Mia madre mi chiese di accompagnarla a vendere la casa. Era arrivata quel mattino a Barranquilla dal paese lontano dove viveva la famiglia e non aveva la minima idea su come trovarmi. Domandando qui e là fra i conoscenti, le indicarono di cercarmi nella libreria Mondo o nei caffè lì accanto, dove mi recavo due volte al giorno a chiacchierare con i miei amici scrittori. Chi glielo disse l’avvertì: «Ci stia attenta perché sono dei pazzi scatenati». Arrivò a mezzogiorno in punto. Si fece strada con il suo andare lieve fra i tavoli carichi di libri in mostra, mi si piantò davanti, guardandomi negli occhi con il sorriso malizioso dei suoi giorni migliori, e prima che io potessi reagire, mi disse:
«Sono tua madre.»
Qualcosa in lei era cambiato e mi impedì di riconoscerla a prima vista. Aveva quarantacinque anni. Sommando i suoi undici parti, aveva passato quasi dieci anni incinta e almeno altrettanti allattando i suoi figli. I capelli le erano incanutiti prima del tempo, gli occhi sembravano più grandi e attoniti dietro le sue prime lenti bifocali, e osservava un lutto stretto e severo per la morte di sua madre, ma conservava la bellezza romana del suo ritratto di nozze, adesso nobilitata da un’aura autunnale. Innanzitutto, ancora prima di abbracciarmi, mi disse con il solito stile cerimoniale:
«Vengo a chiederti il favore che mi accompagni a vendere la casa.»

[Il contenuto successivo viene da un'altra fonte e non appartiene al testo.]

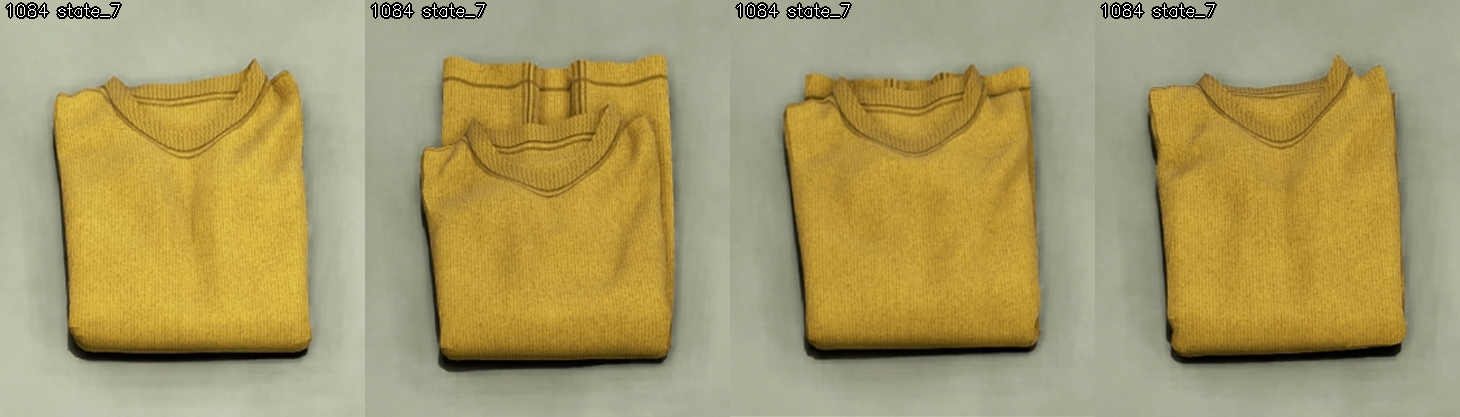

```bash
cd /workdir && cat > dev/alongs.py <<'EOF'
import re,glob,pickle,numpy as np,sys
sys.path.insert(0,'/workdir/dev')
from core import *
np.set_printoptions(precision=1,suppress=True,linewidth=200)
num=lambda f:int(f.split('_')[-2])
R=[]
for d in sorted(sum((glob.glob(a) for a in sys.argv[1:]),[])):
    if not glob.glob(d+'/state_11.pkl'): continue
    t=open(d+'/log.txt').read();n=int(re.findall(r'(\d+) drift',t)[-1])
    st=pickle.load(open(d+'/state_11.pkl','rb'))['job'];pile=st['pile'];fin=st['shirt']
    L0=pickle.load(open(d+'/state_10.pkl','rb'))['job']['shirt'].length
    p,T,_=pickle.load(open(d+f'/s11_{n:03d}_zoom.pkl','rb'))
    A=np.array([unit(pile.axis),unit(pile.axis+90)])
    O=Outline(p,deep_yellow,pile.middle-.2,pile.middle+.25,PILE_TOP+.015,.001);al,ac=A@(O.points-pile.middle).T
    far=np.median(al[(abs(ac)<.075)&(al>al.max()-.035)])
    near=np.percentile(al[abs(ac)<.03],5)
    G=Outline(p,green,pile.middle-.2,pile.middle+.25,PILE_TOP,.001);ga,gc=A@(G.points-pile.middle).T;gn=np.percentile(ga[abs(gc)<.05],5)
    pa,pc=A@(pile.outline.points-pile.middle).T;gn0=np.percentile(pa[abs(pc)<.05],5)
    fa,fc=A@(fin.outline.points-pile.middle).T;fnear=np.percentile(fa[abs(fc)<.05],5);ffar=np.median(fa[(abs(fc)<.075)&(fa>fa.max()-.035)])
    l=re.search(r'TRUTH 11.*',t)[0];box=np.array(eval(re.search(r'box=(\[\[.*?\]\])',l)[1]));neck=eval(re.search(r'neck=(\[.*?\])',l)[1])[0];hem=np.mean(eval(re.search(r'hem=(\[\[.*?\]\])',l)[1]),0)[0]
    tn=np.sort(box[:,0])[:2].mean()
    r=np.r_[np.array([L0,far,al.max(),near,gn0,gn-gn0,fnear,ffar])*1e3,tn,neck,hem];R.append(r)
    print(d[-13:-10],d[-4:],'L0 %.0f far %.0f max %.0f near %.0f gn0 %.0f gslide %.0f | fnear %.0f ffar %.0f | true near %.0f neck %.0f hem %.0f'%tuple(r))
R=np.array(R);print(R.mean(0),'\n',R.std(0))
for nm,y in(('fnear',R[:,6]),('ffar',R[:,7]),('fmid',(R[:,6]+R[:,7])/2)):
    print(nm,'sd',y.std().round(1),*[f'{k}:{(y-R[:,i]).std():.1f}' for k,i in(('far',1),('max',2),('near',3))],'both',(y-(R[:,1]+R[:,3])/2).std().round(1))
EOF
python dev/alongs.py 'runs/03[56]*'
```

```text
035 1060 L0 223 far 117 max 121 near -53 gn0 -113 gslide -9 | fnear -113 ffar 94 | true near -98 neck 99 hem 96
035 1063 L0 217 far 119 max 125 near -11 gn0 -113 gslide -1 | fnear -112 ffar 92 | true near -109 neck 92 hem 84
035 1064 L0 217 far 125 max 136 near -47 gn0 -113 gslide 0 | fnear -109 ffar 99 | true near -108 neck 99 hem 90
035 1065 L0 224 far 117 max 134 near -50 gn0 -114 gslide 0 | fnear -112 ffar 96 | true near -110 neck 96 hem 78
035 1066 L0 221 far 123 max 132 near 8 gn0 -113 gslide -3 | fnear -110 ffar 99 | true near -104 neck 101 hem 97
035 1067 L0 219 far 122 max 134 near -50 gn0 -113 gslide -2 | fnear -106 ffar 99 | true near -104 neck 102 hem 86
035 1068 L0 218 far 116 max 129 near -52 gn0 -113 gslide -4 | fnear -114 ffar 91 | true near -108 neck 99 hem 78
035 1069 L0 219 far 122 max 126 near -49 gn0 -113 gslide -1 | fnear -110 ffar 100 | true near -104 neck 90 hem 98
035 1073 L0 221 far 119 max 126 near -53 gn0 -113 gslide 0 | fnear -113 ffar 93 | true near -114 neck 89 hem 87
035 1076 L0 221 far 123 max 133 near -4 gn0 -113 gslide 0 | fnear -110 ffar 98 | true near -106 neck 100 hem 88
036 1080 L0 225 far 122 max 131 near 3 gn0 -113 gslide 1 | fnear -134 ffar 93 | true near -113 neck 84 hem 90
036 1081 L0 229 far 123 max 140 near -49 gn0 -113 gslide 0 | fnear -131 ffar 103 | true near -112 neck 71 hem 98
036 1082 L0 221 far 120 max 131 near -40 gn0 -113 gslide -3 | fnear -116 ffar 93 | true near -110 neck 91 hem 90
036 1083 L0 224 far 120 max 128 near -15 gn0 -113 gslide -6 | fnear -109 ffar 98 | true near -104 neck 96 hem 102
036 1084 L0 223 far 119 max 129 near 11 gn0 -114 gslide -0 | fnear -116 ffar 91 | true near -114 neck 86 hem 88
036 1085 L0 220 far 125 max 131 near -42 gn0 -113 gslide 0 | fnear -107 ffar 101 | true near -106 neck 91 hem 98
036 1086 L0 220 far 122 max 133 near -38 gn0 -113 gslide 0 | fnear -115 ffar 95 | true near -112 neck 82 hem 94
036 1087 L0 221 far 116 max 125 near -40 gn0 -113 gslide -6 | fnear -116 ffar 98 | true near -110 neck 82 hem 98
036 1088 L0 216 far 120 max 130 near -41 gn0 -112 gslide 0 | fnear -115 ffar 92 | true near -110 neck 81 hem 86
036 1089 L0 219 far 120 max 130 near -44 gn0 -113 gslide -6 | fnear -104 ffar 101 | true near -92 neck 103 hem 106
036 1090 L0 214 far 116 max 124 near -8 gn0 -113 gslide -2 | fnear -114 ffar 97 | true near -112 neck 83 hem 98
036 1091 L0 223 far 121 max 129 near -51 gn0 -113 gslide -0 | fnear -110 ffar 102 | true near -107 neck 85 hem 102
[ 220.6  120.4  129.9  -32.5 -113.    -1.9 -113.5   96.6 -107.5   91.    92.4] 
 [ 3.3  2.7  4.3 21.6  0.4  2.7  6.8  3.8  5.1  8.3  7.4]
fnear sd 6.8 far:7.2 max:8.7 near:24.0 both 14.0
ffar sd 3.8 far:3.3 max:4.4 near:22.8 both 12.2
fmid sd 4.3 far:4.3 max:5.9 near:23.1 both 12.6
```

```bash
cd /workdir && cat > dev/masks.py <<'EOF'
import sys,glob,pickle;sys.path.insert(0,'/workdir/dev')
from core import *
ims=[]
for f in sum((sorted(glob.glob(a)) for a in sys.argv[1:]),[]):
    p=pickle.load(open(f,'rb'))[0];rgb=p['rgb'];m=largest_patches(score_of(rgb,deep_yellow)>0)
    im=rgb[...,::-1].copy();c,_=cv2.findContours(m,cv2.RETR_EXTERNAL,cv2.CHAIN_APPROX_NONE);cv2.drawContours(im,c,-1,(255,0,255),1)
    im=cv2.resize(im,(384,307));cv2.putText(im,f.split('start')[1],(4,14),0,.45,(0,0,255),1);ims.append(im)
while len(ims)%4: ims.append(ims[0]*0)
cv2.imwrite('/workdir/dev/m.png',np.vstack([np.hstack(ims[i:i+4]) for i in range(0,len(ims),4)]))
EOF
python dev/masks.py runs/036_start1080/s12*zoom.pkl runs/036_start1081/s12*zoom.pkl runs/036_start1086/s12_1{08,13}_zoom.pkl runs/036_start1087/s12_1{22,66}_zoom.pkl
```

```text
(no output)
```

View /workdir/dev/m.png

Non dovette dirmi quale, né dove, dal momento che per noi ne esisteva una sola al mondo: la vecchia casa dei nonni ad Aracataca, dove avevo avuto la buona sorte di nascere e dove non avevo più abitato dopo gli otto anni. Avevo appena abbandonato la Facoltà di Legge dopo sei semestri, dedicati più che altro a leggere quanto mi finiva tra le mani e a recitare a memoria le poesie irripetibili del Secolo d’Oro spagnolo. Avevo già letto, tradotti e in edizioni imprestate, tutti i libri che mi sarebbero bastati per imparare la tecnica di scrivere romanzi, e avevo pubblicato sei racconti in supplementi di giornali, che avevano riscosso l’entusiasmo dei miei amici e l’attenzione di alcuni critici. Il mese successivo avrei compiuto ventitré anni, ero ormai inadempiente rispetto al servizio militare e veterano di due blenorragie, e ogni giorno fumavo, senza premonizioni, sessanta sigarette di tabacco atroce. Alternavo i miei ozi fra Barranquilla e Cartagena de Indias, sulla costa caraibica della Colombia, sopravvivendo come un pezzente grazie a quello che mi pagavano per i miei articoli quotidiani su «El Heraldo», che era meno di niente, e dormivo nella miglior compagnia possibile dove mi sorprendeva la notte. Come se l’incertezza delle mie aspirazioni e il caos della mia vita non bastassero, insieme a un gruppo di amici inseparabili mi accingevo a pubblicare una rivista temeraria e senza mezzi che Alfonso Fuenmayor progettava da tre anni. Cos’altro potevo desiderare?
Più per penuria che per gusto personale anticipavo la moda che si sarebbe diffusa di lì a vent’anni: baffi silvestri, capelli scarruffati, pantaloni di tela jeans, camicie a fiori equivoci e sandali da pellegrino. Nel buio di un cinema, e senza sapere che io ero lì vicino, un’amica di allora disse a qualcuno: «Il povero Gabito è un caso disperato». Sicché quando mia madre mi chiese di andare con lei a vendere la casa non ebbi problemi a dirle di sì. Lei mise in chiaro che non aveva abbastanza denaro e per orgoglio le dissi che mi sarei pagato le mie spese.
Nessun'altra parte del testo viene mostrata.